My apocalypse has been strangely tranquil. At first I thought it was the calm before the storm. And maybe it will be. But for now, at least, life at our home feels like a sort of extra-long weekend, each day at least part Saturday, unhurried. Shedding the kids’ activities, our social engagements, half of Susan’s work—it’s made family life more spacious even if geographically our range has shrunk. When I look back on this month, I’ll recall family game nights, baseball with the kids in the backyard, walks around the neighborhood, teaching the kids to knead bread dough. (Don’t get the wrong idea. Life with a five- and a six-year-old involves plenty of exasperation too—but I do suspect it’s the sweet moments I’ll remember.) I don’t get as much work done from home. But I do get to look up and watch the kids on the swings or splashing in the puddles, and pause to marvel in the timeless pleasures of childhood.

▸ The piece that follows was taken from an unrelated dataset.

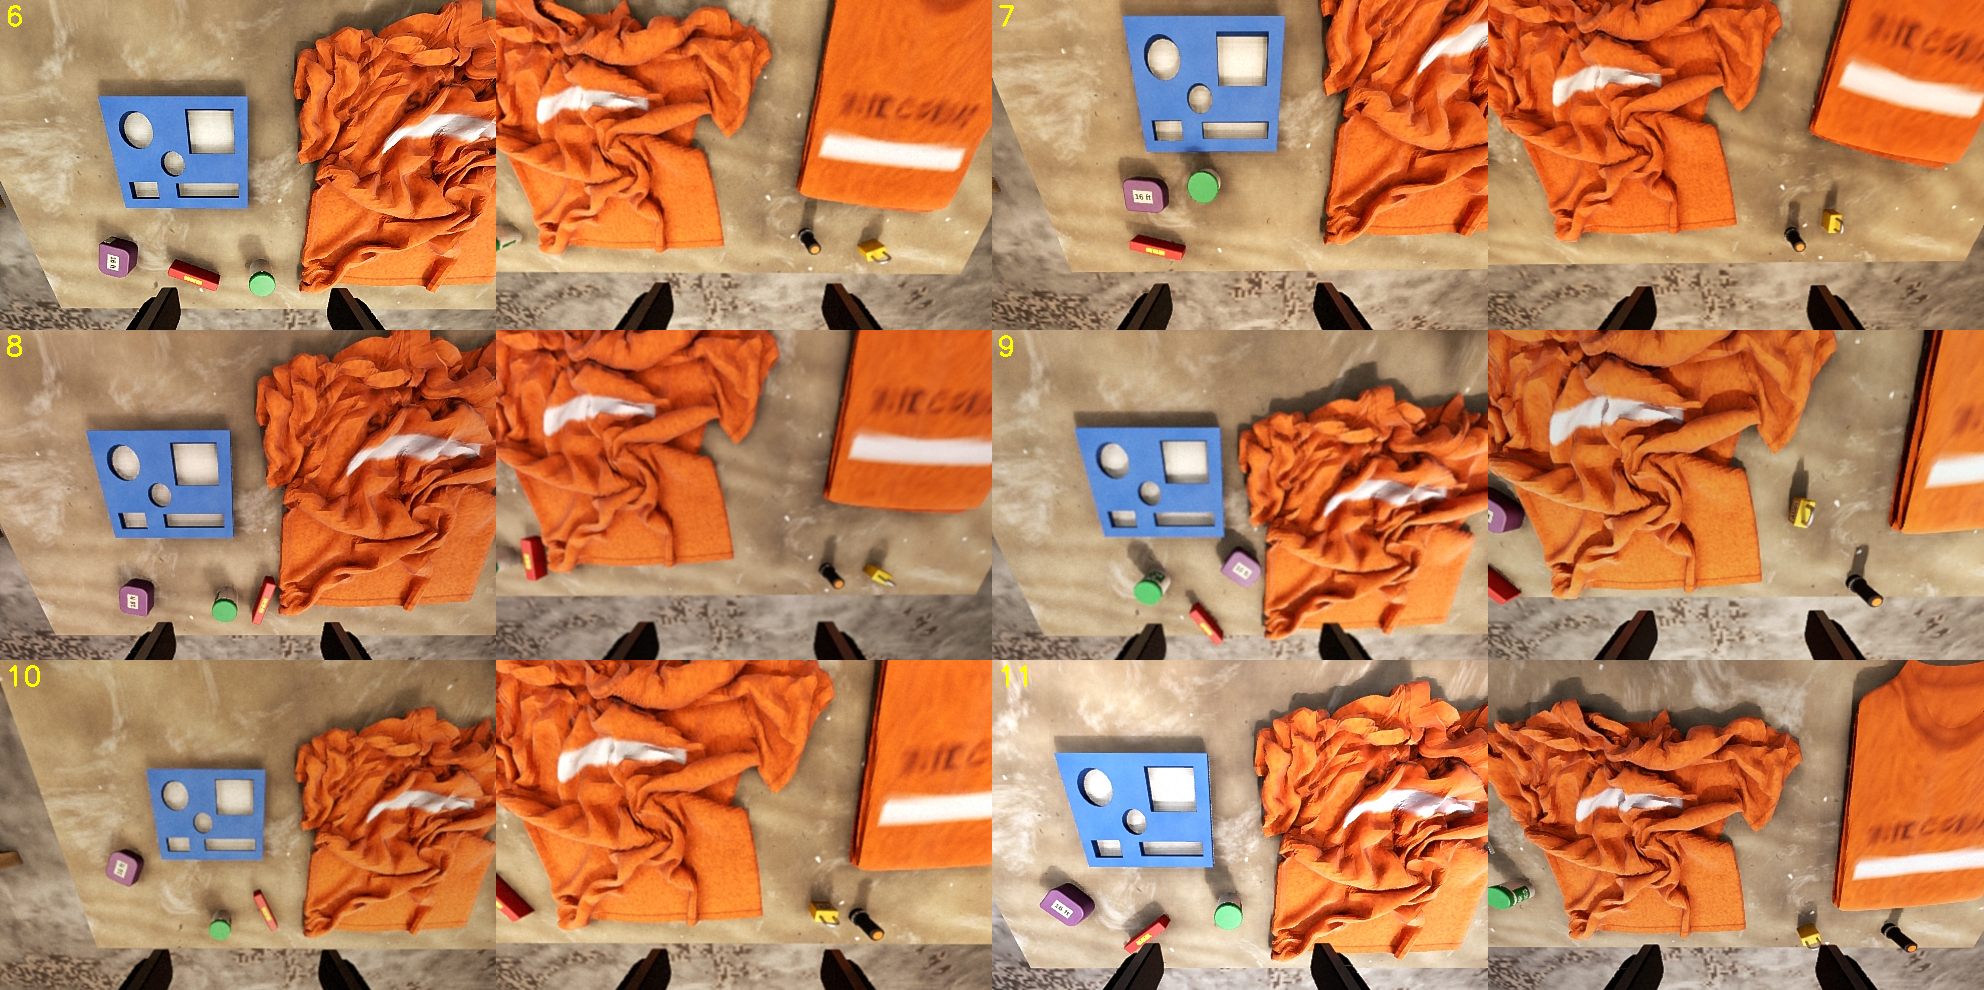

I’m very aware that my experience is one of privilege. Susan works with people who live outside, and I was at Marion Correctional Institution in March, the day before it was closed to visitors. We’ve reflected quite a bit on the fact it’s a luxury to be able peacefully to shelter in place. A blessing, my grandparents would have said, though I find I keep tripping on that word. What is the difference, I find myself wondering, between being privileged and being blessed? What does gratitude look like when what I’m enjoying is, in part, the fruit of structural violence and inequality? For my grandparents, their consciousness shaped by the collective trauma of fleeing famine and war in Russia, being blessed meant living in peace and relative prosperity—plenty to eat, their farms unpillaged, their families unharmed by war. A blessing indeed. But of course not everyone made it safely out of Russia, and I keep recollecting a line from Rudy Wiebe’s The Blue Mountains of China: “I think Mrs. Friesen was praying too.”
I had a friend tell me recently that she had been sick with The Thing. Myself, I’ve taken to calling it the pestilence. It may be archaic, but I find the word refreshingly non-clinical, a usefully jarring contrast to the sanitized jargon of the politicians and pundits, with their models and projections, the false confidence they exude even while predicting our demise. Plus, the term pestilence keeps sending me back to Psalm 91—a timely prayer, but an unsettling one too:
“You who live in the shelter of the Most High, who abide in the shadow of the Almighty, will say to the LORD, ‘My refuge and my fortress, my God, in whom I trust.’ You will not fear the terror of the night, or the arrow that flies by day, or the pestilence that stalks in darkness, or the destruction that wastes at noonday. A thousand may fall at your side, ten thousand at your right hand, but it will not come near you. Because you have made the LORD your refuge, no scourge will come near your tent.”
More than ever, I find myself troubled by the moral logic of the Psalm, it’s implication that God reliably exempts the righteous, or holds some lives more dearly than others. But more than ever too I feel its urgency, the psalmist’s plea that his own house be spared.